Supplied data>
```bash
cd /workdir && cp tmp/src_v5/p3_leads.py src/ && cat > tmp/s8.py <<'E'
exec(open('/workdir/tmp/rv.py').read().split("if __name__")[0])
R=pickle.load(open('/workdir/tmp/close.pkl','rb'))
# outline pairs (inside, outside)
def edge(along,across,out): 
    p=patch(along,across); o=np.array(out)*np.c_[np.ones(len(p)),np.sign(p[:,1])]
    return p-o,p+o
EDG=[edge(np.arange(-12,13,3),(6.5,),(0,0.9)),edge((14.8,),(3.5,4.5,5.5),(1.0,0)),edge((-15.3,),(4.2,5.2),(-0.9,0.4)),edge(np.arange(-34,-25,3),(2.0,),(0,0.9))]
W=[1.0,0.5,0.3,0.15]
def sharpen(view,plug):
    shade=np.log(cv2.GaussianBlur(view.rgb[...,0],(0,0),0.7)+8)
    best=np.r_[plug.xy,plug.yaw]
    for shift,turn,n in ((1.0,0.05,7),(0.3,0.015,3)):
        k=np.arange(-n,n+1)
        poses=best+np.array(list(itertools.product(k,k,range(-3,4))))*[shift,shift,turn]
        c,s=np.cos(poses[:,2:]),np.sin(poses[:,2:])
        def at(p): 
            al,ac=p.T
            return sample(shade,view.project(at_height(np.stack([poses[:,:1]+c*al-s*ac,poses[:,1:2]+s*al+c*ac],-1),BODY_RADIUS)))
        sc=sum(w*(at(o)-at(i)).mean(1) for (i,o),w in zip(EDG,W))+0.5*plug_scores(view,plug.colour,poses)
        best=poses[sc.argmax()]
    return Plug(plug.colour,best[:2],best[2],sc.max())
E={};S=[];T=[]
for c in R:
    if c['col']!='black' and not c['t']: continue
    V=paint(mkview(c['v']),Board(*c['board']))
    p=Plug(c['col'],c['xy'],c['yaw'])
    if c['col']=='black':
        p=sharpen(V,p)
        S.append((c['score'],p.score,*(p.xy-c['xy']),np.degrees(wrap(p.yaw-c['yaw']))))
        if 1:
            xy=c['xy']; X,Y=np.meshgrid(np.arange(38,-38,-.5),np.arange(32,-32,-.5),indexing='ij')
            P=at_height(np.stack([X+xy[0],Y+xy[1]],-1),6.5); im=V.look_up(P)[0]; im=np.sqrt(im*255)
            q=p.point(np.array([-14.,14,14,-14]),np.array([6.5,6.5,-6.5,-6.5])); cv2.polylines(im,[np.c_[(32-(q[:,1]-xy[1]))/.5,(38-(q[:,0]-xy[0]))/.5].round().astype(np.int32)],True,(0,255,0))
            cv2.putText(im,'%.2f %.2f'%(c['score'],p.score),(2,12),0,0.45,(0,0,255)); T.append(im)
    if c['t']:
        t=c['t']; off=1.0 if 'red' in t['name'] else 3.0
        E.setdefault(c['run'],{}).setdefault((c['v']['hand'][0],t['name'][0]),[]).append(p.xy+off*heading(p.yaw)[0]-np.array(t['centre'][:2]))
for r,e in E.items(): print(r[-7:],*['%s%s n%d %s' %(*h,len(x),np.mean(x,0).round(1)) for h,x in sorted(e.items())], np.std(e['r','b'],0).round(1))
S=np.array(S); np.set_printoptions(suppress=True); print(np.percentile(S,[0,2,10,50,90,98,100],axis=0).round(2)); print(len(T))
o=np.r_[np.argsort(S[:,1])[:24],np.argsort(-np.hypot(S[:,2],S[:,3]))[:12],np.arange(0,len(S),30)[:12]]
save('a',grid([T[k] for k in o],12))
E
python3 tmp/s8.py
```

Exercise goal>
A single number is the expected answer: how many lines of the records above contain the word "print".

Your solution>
2